17 ноября он в первый раз читает свои стихи на публике в Петербурге, в «Бродячей собаке». Публика аплодирует.
Крученых продолжает рассказ: «Бурлюк, Маяковский и я после этого предложили „Бубновому валету“ (Кончаловскому, Лентулову, Машкову и др.) издать книгу с произведениями „будетлян“[71]
. Название книги было „Пощечина общественному вкусу“. Те долго канителили с ответом и, наконец, отказались. У „Бубнового валета“ тогда уже был уклон в „мирискусничество“».В отличие от символистов, ищущих разгадки катаклизмов настоящего в прошлом, в отличие от «новокрестьянских» поэтов – Клюева, Есенина, Демьяна Бедного, завороженных переменами, которые происходят «здесь и сейчас» и пытающихся угадать, к чему эти перемены приведут, футуристы самим названием своим утверждают, что они уже живут в будущем. Позже, в пьесах Маяковского «Мистерия-буф», «Клоп» и «Баня», эта поэзия отрыва, разрыва с прошлым будет провозглашена с необычайной яркостью и четкостью: «Товарищи! По первому сигналу мы мчим вперед, перервав одряхлевшее время. Будущее примет всех, у кого найдется хотя бы одна черта, роднящая с коллективом коммуны, – радость работать, жажда жертвовать, неутомимость изобретать, выгода отдавать гордость человечностью. Удесятерим и продолжим пятилетние шаги. Держитесь массой, крепче, ближе друг к другу. Летящее время сметет и срежет балласт, отягченный хламом, балласт опустошенных неверием». Правда, в пьесе балластом оказались партийные аппаратчики новой Советской республики. Но это – дело будущего (хотя уже не такого далекого). А пока – молодые будетляне с удовольствием бросают с «корабля современности» балласт старой культуры. Им кажется, что только он мешает им начать «езду в незнаемое».
Крученых рассказывает: «Я помню только один случай, когда В. Хлебников, В. Маяковский, Д. Бурлюк и я писали вместе одну вещь – этот самый манифест к „Пощечине общественному вкусу“.
Москва, декабрь 1912 г. Собрались, кажется, у Бурлюка на квартире, писали долго, спорили из-за каждой фразы, слова, буквы.
Помню, я предложил: „Выбросить Толстого, Достоевского, Пушкина“.
Маяковский добавил: „С парохода современности“.
Кто-то: „Сбросить с парохода“.
Маяковский: „Сбросить – это как будто они там были, нет, надо бросить с парохода…“
Помню мою фразу: „Парфюмерный блуд Бальмонта“.
Исправление В. Хлебникова: „Душистый блуд Бальмонта“ – не прошло.

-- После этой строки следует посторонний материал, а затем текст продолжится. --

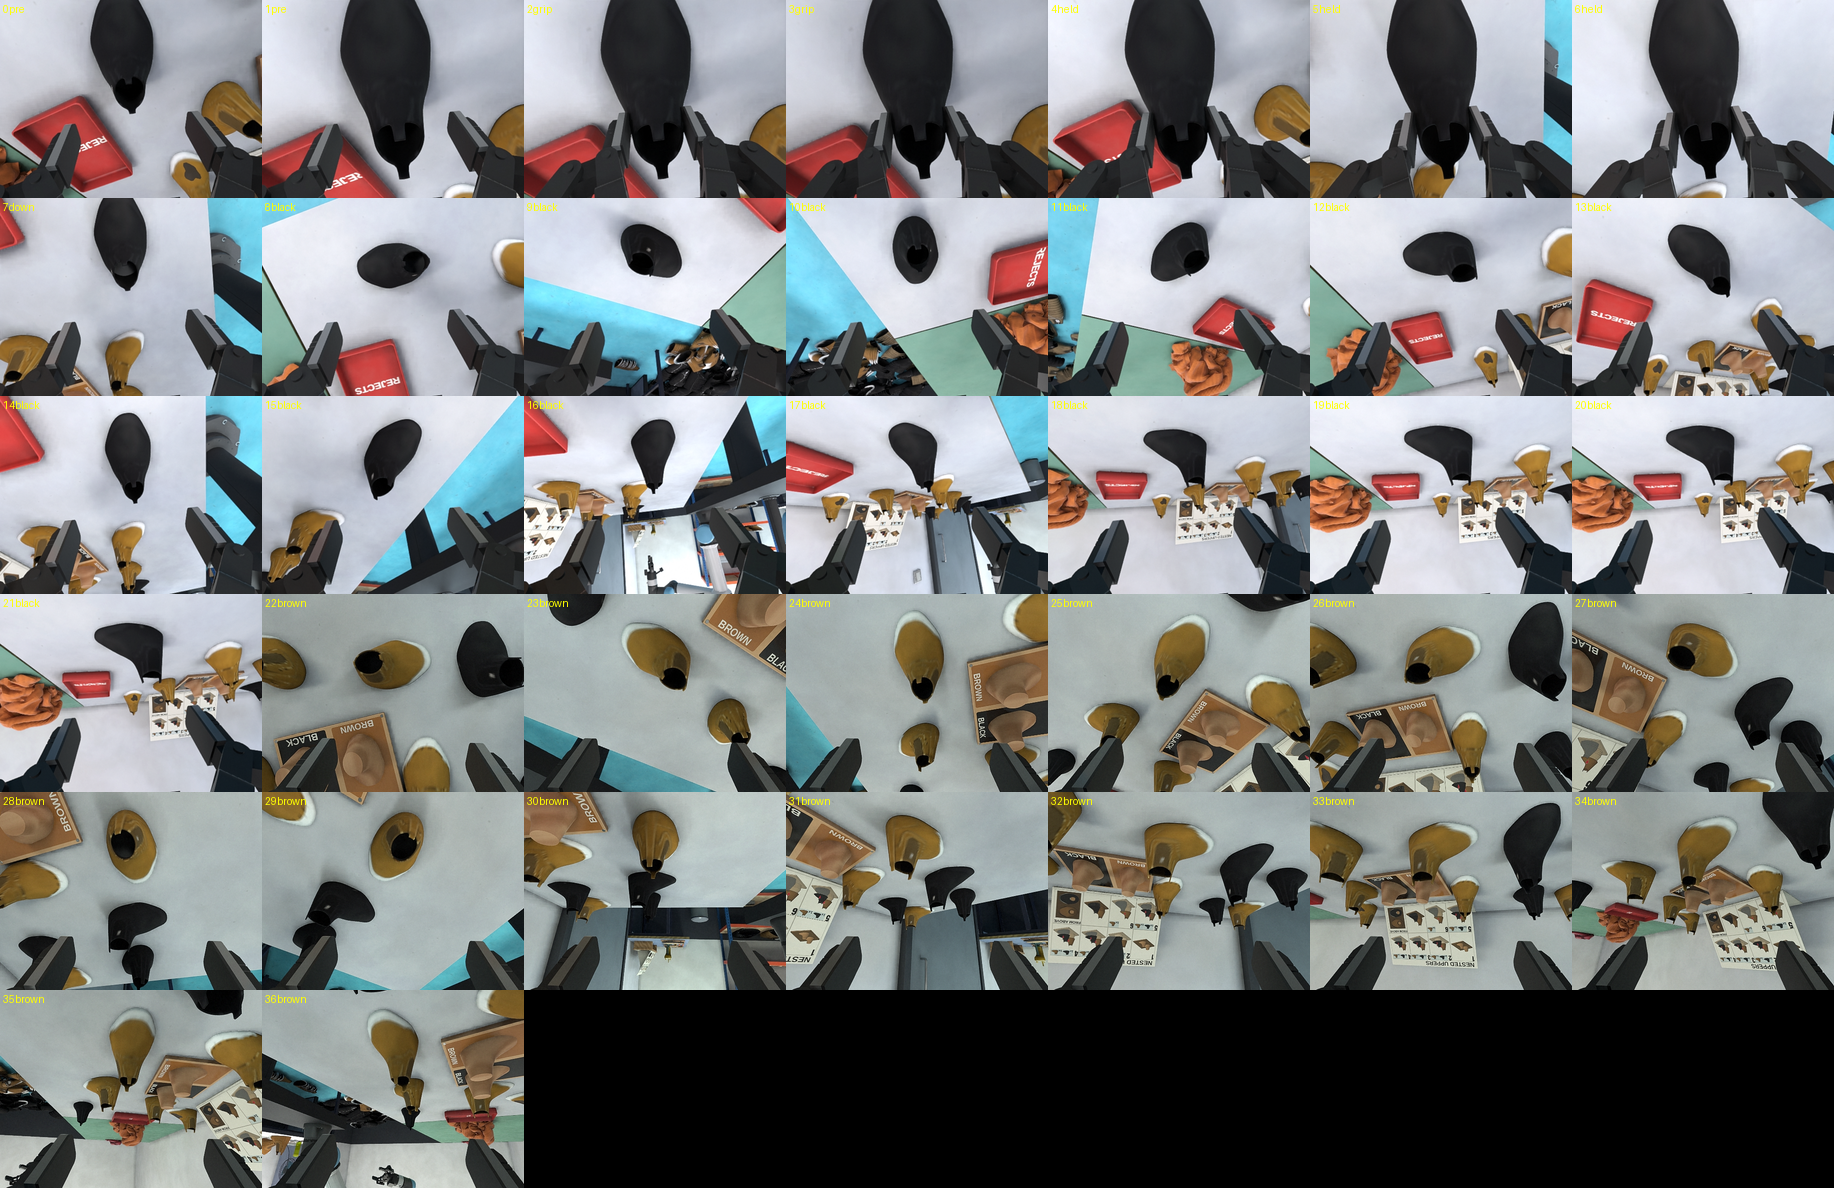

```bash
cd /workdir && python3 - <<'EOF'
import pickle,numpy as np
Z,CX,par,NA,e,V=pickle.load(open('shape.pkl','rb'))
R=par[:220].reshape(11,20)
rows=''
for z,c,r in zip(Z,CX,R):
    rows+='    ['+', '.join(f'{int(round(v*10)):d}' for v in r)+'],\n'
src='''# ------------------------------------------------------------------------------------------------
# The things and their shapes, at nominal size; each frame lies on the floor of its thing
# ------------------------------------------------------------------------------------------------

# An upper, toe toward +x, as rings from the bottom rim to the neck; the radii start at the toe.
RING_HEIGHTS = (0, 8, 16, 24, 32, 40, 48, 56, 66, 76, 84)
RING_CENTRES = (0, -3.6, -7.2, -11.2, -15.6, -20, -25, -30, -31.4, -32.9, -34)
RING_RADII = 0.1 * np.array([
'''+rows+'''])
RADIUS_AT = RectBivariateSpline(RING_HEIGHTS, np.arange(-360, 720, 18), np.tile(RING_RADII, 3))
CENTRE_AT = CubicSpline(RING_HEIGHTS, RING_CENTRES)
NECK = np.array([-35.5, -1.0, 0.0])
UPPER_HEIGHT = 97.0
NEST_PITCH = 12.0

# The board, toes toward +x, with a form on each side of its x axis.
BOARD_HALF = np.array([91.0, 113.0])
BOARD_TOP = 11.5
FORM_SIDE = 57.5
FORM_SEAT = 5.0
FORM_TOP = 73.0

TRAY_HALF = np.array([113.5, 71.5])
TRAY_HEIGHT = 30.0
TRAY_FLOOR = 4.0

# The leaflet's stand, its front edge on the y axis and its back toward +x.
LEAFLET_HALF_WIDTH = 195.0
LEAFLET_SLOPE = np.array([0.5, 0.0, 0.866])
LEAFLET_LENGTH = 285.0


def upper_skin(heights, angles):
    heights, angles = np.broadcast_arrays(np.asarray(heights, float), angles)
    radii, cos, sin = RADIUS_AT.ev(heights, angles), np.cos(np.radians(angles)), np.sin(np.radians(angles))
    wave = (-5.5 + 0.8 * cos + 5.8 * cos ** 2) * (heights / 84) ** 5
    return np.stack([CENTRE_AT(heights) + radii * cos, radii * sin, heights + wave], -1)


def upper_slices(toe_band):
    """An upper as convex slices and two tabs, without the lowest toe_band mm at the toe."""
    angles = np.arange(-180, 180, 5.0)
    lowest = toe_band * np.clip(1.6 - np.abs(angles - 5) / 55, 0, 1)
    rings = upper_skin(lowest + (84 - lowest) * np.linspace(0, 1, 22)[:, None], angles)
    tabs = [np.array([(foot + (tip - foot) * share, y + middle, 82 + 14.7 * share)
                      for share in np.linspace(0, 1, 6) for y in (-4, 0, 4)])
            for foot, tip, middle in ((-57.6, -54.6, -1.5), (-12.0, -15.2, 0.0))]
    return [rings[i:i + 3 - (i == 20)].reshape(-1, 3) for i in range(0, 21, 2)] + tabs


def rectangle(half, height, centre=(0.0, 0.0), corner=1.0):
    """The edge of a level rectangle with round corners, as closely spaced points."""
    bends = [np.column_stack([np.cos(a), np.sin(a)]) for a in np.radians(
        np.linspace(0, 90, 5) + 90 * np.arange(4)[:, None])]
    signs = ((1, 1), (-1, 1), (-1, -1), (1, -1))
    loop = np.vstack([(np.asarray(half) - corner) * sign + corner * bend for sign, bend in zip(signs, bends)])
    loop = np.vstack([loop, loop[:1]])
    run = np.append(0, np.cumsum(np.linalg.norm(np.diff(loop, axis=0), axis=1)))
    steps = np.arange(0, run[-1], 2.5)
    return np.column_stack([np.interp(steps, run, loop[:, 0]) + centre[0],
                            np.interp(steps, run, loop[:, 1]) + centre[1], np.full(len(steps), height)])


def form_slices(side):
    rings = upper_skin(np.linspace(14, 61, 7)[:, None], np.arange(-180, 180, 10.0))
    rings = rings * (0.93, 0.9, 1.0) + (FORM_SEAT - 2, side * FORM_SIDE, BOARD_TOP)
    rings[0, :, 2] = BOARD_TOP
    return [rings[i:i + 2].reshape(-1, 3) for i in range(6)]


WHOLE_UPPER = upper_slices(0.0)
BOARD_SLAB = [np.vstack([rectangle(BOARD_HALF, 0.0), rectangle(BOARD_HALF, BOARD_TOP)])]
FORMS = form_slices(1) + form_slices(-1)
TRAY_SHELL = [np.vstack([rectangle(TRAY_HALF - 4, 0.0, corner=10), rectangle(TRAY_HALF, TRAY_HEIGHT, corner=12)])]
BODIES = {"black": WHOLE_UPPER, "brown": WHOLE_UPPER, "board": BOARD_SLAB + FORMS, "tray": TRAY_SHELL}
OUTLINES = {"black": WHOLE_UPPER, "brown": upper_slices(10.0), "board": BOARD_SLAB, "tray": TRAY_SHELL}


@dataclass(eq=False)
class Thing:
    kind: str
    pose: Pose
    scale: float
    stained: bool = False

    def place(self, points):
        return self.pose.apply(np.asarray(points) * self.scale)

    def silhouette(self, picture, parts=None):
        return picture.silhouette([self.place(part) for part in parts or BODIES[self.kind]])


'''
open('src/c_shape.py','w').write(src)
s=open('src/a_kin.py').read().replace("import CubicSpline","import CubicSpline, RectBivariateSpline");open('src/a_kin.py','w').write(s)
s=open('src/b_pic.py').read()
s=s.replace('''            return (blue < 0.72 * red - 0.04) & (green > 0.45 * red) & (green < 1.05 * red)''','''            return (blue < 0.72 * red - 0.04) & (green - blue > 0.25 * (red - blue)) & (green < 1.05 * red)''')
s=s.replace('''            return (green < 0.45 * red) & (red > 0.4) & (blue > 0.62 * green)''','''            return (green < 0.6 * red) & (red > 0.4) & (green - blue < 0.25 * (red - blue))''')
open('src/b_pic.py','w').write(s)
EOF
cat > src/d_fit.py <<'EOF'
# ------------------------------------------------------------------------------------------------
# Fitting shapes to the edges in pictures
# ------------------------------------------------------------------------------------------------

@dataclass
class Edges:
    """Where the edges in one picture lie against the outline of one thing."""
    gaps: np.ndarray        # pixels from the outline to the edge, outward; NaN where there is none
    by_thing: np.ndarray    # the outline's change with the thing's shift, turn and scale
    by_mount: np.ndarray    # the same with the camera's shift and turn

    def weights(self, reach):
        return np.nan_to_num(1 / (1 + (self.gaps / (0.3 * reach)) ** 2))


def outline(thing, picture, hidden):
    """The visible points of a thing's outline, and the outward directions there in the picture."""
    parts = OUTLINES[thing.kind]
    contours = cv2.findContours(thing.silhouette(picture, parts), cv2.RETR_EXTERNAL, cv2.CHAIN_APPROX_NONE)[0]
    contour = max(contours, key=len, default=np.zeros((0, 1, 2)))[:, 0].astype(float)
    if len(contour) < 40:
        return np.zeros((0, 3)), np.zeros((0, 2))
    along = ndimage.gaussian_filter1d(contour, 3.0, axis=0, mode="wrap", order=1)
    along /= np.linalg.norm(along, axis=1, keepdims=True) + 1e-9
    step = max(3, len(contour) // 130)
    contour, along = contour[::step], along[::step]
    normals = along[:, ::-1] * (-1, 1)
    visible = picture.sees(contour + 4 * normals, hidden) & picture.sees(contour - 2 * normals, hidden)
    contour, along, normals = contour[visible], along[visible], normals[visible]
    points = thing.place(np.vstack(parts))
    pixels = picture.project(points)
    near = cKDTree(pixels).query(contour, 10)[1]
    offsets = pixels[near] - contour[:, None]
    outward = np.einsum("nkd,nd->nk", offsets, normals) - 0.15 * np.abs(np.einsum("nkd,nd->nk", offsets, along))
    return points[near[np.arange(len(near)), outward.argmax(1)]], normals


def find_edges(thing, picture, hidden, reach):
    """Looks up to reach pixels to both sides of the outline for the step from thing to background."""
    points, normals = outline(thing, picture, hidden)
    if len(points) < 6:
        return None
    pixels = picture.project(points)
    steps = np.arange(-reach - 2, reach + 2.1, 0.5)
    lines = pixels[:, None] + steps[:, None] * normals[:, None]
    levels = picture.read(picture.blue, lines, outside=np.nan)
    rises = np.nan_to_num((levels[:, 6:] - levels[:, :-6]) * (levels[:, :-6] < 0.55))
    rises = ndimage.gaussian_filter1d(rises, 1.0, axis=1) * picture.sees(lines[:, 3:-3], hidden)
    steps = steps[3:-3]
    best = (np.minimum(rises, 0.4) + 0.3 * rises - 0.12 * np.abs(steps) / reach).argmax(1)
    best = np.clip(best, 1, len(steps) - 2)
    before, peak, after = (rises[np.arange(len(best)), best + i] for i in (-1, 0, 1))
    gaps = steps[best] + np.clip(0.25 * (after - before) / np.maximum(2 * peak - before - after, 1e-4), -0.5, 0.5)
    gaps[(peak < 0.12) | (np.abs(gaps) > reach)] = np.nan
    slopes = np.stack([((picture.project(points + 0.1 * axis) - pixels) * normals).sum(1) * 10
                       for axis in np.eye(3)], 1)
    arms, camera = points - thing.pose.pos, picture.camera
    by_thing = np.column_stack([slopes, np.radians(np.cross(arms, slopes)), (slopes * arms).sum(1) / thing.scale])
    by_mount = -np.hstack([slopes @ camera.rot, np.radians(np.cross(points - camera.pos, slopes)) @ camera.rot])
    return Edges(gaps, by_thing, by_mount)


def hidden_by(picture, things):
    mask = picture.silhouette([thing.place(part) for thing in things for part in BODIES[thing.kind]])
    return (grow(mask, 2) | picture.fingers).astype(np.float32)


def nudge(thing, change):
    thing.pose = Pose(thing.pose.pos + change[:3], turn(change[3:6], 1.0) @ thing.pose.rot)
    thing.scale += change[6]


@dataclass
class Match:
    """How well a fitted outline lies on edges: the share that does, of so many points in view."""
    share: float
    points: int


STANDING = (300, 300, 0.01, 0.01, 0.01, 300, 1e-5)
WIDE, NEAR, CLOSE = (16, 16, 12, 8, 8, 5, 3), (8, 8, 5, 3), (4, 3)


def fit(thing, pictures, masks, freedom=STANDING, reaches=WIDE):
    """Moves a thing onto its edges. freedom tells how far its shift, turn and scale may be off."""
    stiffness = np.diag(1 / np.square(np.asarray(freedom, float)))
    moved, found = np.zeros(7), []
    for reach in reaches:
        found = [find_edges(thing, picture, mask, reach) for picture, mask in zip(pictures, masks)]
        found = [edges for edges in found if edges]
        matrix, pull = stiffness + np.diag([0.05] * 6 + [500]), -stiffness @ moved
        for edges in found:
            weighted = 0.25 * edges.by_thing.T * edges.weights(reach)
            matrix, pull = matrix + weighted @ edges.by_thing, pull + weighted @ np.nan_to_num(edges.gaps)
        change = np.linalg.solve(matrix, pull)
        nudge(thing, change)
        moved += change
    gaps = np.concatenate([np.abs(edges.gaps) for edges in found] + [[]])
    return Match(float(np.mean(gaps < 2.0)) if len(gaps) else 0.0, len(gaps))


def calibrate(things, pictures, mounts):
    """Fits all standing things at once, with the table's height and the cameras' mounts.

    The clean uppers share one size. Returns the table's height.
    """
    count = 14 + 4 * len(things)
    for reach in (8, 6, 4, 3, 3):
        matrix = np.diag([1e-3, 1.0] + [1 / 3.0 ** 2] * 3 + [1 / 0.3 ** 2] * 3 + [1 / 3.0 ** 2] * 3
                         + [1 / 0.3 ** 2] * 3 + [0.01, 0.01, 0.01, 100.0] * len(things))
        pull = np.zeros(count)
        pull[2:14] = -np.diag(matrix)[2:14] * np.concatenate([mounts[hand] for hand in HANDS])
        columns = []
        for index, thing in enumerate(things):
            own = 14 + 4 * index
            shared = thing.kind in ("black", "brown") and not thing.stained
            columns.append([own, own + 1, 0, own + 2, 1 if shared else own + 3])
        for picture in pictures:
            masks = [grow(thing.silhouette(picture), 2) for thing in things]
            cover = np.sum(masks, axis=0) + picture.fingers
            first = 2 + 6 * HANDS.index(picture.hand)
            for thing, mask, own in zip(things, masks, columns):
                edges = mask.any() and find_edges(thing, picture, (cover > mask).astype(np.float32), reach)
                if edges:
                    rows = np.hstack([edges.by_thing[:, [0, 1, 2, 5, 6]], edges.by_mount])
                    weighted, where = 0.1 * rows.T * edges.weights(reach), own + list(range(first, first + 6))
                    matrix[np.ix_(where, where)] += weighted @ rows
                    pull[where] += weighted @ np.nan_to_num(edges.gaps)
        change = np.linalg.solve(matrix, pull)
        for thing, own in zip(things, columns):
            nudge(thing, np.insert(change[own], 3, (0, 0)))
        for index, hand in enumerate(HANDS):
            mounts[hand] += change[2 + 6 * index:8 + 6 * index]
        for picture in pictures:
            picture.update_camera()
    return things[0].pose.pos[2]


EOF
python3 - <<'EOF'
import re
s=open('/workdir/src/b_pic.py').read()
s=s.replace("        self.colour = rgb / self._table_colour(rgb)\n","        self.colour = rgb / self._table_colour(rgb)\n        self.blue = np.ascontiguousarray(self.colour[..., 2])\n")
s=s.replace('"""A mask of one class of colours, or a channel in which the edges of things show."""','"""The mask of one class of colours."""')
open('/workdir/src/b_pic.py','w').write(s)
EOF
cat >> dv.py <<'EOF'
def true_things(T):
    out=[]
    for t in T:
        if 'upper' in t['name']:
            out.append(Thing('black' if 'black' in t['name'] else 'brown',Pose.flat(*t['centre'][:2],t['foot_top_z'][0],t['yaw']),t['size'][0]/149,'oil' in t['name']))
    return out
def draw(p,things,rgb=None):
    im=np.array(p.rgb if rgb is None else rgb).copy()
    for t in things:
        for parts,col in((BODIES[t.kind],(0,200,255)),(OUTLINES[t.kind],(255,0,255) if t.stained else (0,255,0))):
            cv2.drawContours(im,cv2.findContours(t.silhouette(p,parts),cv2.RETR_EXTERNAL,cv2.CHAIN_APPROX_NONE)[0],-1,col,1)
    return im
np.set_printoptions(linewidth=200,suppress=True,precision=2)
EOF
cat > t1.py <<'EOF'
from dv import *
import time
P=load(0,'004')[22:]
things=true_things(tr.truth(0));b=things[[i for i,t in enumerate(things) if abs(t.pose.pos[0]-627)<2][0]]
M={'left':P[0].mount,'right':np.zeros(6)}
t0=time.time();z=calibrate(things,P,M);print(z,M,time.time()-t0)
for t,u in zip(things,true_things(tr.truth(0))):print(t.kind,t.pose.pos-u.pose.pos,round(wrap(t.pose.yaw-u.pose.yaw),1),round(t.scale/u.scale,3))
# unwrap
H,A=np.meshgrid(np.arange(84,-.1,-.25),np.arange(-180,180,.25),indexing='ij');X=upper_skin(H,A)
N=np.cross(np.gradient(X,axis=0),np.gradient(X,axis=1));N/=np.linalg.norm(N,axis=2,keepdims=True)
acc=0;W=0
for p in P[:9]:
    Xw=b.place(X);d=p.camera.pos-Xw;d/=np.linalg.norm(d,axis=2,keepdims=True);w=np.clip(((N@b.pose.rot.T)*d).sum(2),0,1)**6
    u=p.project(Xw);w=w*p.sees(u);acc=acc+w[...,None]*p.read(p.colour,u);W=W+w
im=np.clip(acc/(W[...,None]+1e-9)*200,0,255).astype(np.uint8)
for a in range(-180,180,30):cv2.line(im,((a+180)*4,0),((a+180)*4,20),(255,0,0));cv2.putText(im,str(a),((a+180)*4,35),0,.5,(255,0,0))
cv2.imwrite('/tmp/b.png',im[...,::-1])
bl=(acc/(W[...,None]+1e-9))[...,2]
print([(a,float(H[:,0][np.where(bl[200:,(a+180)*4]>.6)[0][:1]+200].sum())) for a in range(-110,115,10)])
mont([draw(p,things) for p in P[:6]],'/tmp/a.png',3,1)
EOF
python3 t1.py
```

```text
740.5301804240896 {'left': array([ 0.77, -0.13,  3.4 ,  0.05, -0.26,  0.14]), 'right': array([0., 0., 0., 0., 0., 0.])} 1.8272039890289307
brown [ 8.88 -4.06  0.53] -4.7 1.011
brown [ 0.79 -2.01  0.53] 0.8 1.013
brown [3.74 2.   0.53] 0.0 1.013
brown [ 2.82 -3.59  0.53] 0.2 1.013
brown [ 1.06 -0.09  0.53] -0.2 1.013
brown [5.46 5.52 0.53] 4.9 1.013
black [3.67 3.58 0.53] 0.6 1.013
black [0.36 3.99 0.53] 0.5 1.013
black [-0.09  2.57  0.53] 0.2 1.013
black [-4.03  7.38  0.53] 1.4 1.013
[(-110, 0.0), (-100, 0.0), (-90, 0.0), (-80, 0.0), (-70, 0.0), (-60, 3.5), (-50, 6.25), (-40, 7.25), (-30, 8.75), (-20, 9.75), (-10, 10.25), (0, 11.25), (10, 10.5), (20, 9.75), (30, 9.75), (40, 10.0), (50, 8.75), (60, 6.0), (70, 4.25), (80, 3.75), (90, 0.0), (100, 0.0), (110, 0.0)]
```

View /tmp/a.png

Еще мое: „Кто не забудет своей первой любви – не узнает последней“.
Это вставлено в пику Тютчеву, который сказал о Пушкине: „Тебя ж, как первую любовь, России сердце не забудет“.
Строчки Хлебникова: „Стоим на глыбе слова мы“.
„С высоты небоскребов мы взираем на их ничтожество“ (Л. Андреева, Куприна, Кузмина и пр.)…
Закончив манифест, мы разошлись. Я поспешил обедать и съел два бифштекса сразу – так обессилел от совместной работы с великанами…».
Кстати, Хлебников и Маяковский, Крученых и Хлебников, Крученых и Маяковский тоже оказались «заклятыми друзьями». Алексей Евсеевич вспоминает: «С Маяковским мы частенько цапались, но Давид Давидович, организатор по призванию и „папаша“ (он был гораздо старше нас), все хлопотал, чтоб мы сдружились». В самом деле трудно не сдружиться, когда против тебя весь литературный бомонд, а кажется – что и весь мир[72]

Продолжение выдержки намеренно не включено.